На высоте четыре тысячи четыреста – горная пампа, где среди пучков колючей травы пасутся белые кудрявые альпаки.
Набрав ещё сто метров, остановились, чтобы размять ноги. У дороги – каменистое болотце, булыжники покрыты то ли влажным лишайником, то ли мхом. Иванюта решил поворочать камни – может, где-то притаился жук. Его примеру последовал и Гуселапов в надежде отыскать неведомого паука. Под обломком известняка сидели две небольшие карабиды, которых Иванюта тут же поместил в пластмассовую баночку. Он счёл необходимым брать здесь всех жуков подряд, не только долгоносиков, чтобы составить хороший обменный фонд – в любительских сообществах на форумах порой происходили заманчивые сделки.

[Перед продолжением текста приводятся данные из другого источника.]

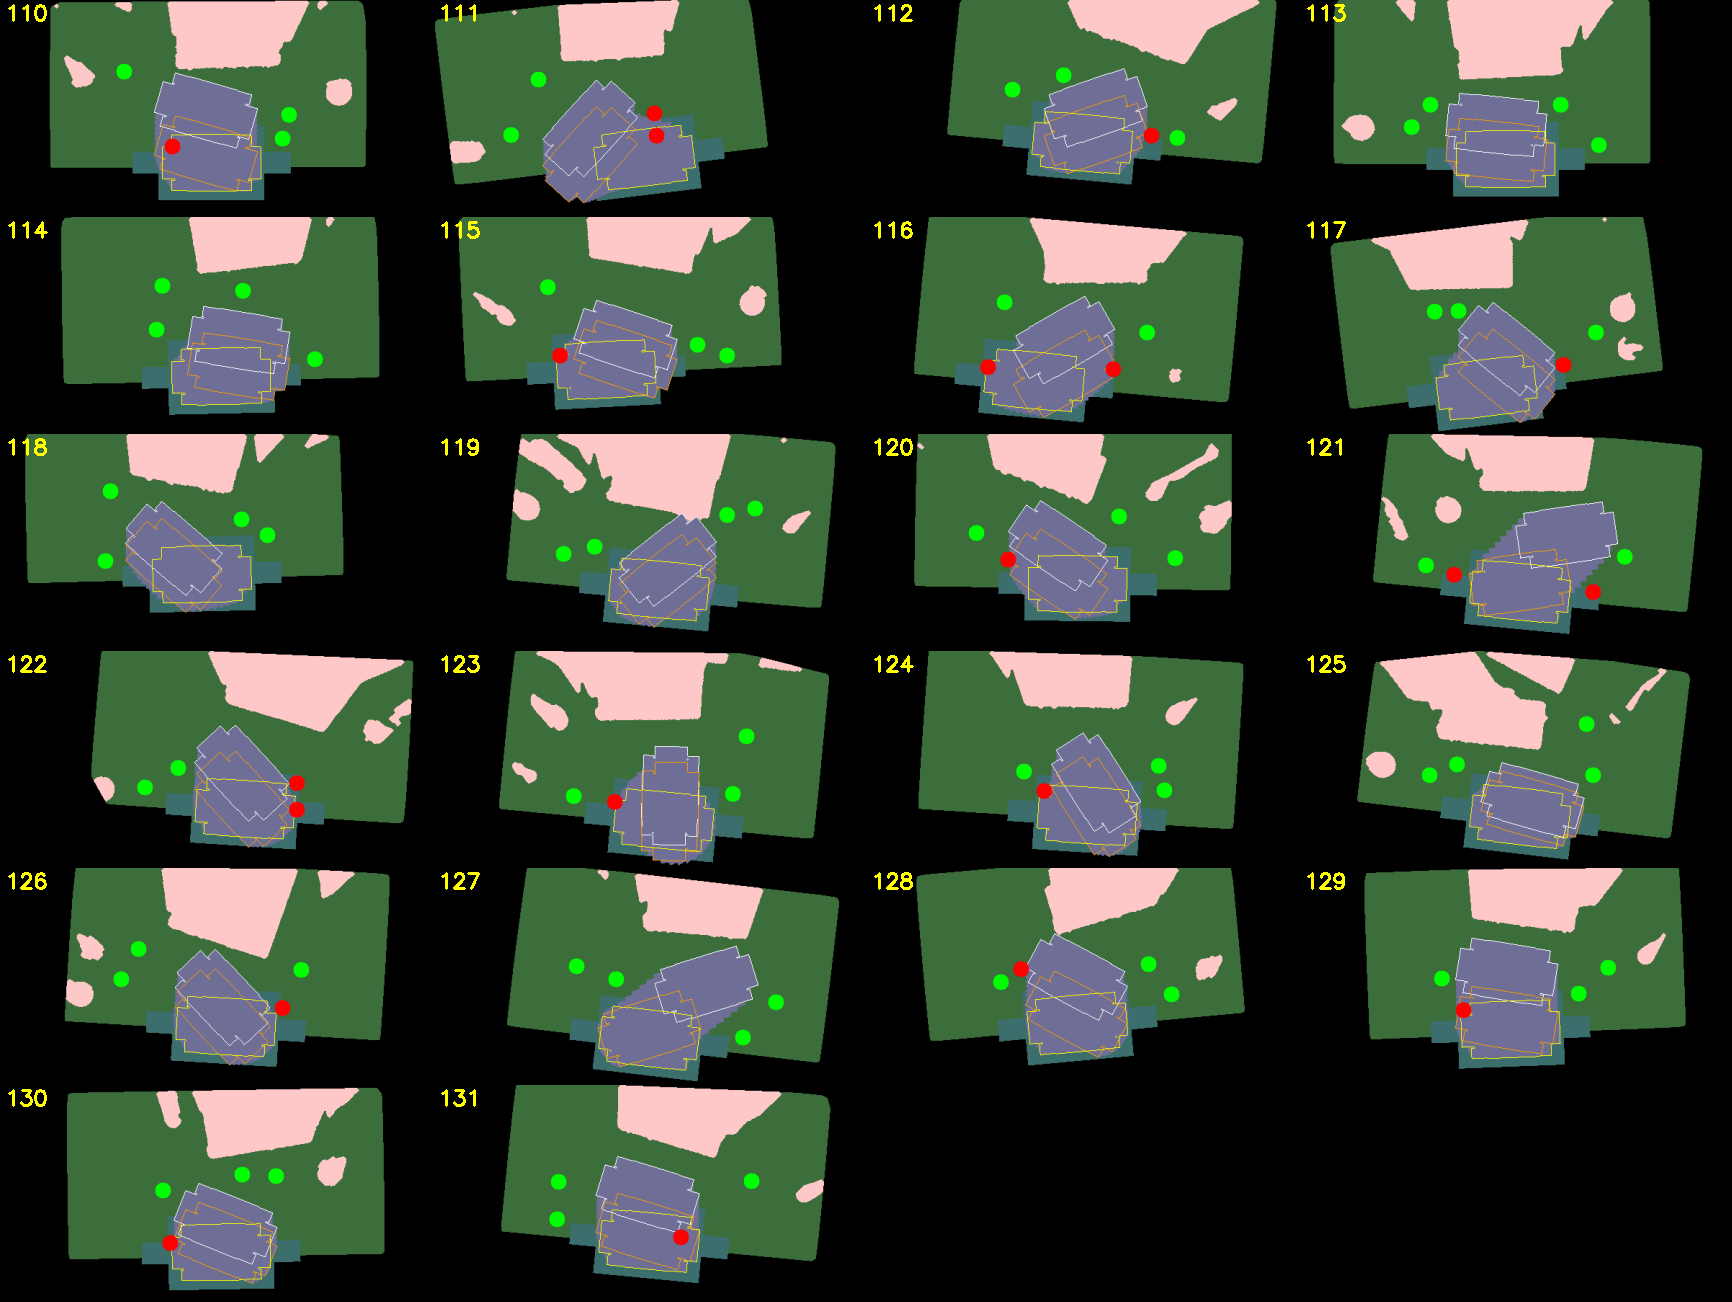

Когда Иванюта распрямился, перед глазами поплыли круги, а гулкие виски сдавила невидимая сила – так сдавила, что в ответ на радость Гуселапова, поймавшего в пробирку высокогорного тарантула, едва сложил губы в бледную улыбку. В машине Иванюта сунул в рот ириску с кокой – отпустило.
На перевале «Кончита» предъявила цифры: 4860. Справа от дороги крутился маленький торнадо – танцующий пылевой столб.
За перевалом начинался спуск в Чивай. На склонах долины показались древние террасы – полторы тысячи лет индейцы выращивали здесь дарованный богами маис. Остановились, чтобы насладиться видом.
И тут им на голову свалились немцы. Такое экзотическое приключение: группу возрастных туристов автобусом завезли на гору, посадили на велосипеды и пустили по серпантину вниз. Катись себе по склону среди могучих Анд – даже педали крутить не надо. Автобус уехал, чтобы встретить группу в Чивае; замыкал растянувшуюся вереницу небольшой грузовичок, доставивший на гору велосипеды.
Бодрые немецкие пенсионеры чередой проследовали мимо припаркованного на обочине «фортунера», как вдруг последнюю, отставшую от остальных старушку повело в сторону, крутануло, и она неловко грохнулась с велосипеда на бок метрах в двадцати от любующихся видом долины русских. Хорошо, скорость была невелика.
Пётр Алексеевич подбежал первым, за ним – остальные. Полина заканчивала в студенческие годы курсы медсестёр, поэтому тут же принялась деловито хлопотать над обмякшей, как пластилин, немкой: куртку под голову, ноги приподнять…
– Гипоксия, – определил Пётр Алексеевич. – Надо срочно вниз. Спустимся метров на пятьсот, сама отпрыгнет.
Тут из-за поворота выехал грузовичок. Из кабины выскочила сидевшая рядом с водителем черноволосая перуанка – сотрудница турагентства – и быстро залопотала по-испански. Было видно, что перепугалась.
Следуя указаниям Петра Алексеевича, опустили спинку переднего сиденья «фортунера» и перенесли на него немку. Велосипед, Иванюту и Гуселапова забросили в грузовичок, а безостановочно стрекочущую перуанку и Полину посадили на заднее сиденье «тойоты».
По дороге немке стало немного лучше – взгляд ожил, но всё ещё плохо фокусировался на предметах.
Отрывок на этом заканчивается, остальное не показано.